Non c’è niente di nuovo della vita ed arte di John che possiate imparare a tanti anni di distanza, tutto ciò che vi serve l’avete già: prendete un vinile, una musicassetta, un cd, un mp3 o che diavolo vi pare e selezionate tre/quattro canzoni a scelta, coi beatles o da solista fa lo stesso.

Se al termine dell’ascolto vi sentirete meglio, tutte le altre chiacchiere dette o scritte stanno a zero. Naturalmente consiglio di ripetere l’esercizio in qualsiasi giorno dell’anno.

 

LE AVVENTURE DI PALOMA - 1) LA PASSEGGIATA DI PALOMA

4 OTTOBRE 2010


Il due ottobre, Paloma ha compiuto undici anni, ed è rimasta a casa tranquilla. Il giorno dopo è uscita a passeggiare, e così oggi. Vi riporto le sue impressioni.


1) La passeggiata di Paloma.

Il giorno che compì undici anni, Paloma ottenne come regalo il permesso di poter uscire il pomeriggio e fare una passeggiata, ovviamente dopo aver fatto i compiti e riordinato camera sua. Lei attese il giorno successivo al compleanno, poi uscì.

Durante quella prima camminata, non notò nulla di strano. Uscì di nuovo il pomeriggio successivo.

Quel giorno d’ottobre passeggiando per le vie alberate della propria città assurse a una condizione specifica ed illuminante: non solo ciò che vedeva le era strano ed insoddisfacente, ma anche ciò che desiderava più ardentemente sembrava non rientrare più nella sua concezione di felicità.

In questi giorni, guardando dall'interno della propria casa, squadrata, ordinata e silenziosa, lei credeva di possedere ogni possibile umana elaborazione di pensiero e la certezza della Serenità Assoluta. Appena usciva di casa veniva contraddetta.

I vicini di casa la guardavano per strada per farle i complimenti, e lei ha visto il telegiornale e se qualcuno s’avvicina sorridendo non sa più se fidarsi. Li conosce o non li conosce? Così non risponde e cambia strada. E’ maleducata?

I fiori, le piante, la guardano e lei sembra contenta. Ma non sai, non lo sai, le sembrano dire. Tu ci guardi e sorridi, e già domani forse non ci saremo più. Ce ne saranno altri, ma tu era a questi che avevi voluto bene. Già la sua Perfetta Felicità subiva un primo scossone, ma lei supera la piazza, dove le piante non si vedono e per un po’ non ci pensa più.

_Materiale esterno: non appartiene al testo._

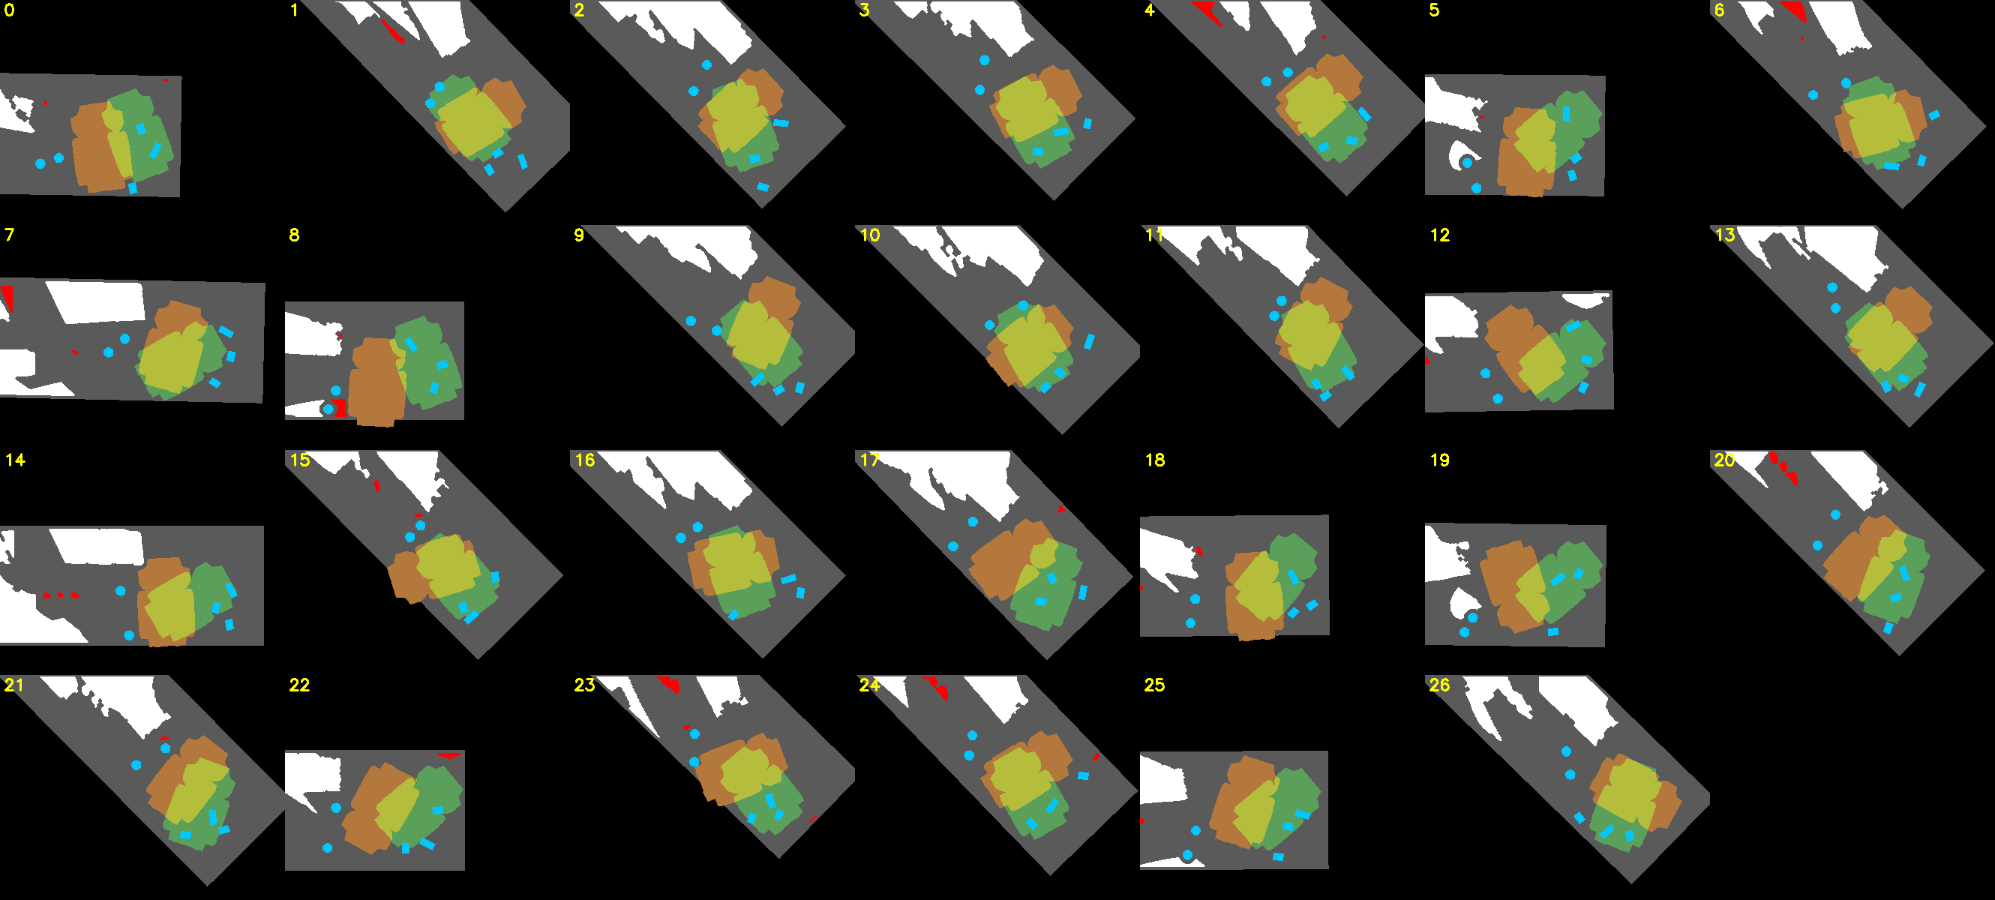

Oltre la piazza vide una signora, avrà avuto cinquant’anni, che spingeva un handicappato in una carrozzina. La signora appariva proprio sofferente, affaticata da una fatica che le pareva troppa, solo per dover spingere la carrozzina. E il ragazzo avrà avuto venticinque anni, sarà suo figlio? L’espressione sempre incantata, tranne quando piange, in quella maniera tanto incomprensibile. Perché dovevano soffrire? L’Ordine Incondizionato ricevette un nuovo scossone. Passò oltre ripensando alle partenze. Capisci adesso, la teoria delle partenze, si disse. Se la vita è una corsa, una passeggiata o una fuga, non importa, ma tutti dovrebbero partire dalla stessa linea, pensava, come in quelle belle gare dei cento metri, dove non ti puoi nascondere, allora si, che si vede quanto vali.

Così proseguiva la sua lunga passeggiata autunnale senza amare particolarmente quei fiori appena nati e già pronti a lasciare lo spazio ad altro. Ma il mondo corre in quei momenti, azzurri ma non per questo eterni e anche oggi la discesa del sole era arrivata veloce e come sempre ecco il momento dei bilanci, dei conti.

Rinunciò ad altre riflessioni e corse a casa, le avevano insegnato che non avrebbe sempre avuto undici anni e che doveva imparare ogni giorno a perdere meno tempo del giorno precedente.

Ed ecco finalmente a casa e la resa dei conti è andata bene, guadagnati 5 secondi da ieri, 5 secondi in totale da impiegare come, con cosa? Aveva guadagnato 5 secondi ma non sapeva cosa farne, forse era meglio che arrivasse subito domani pensò.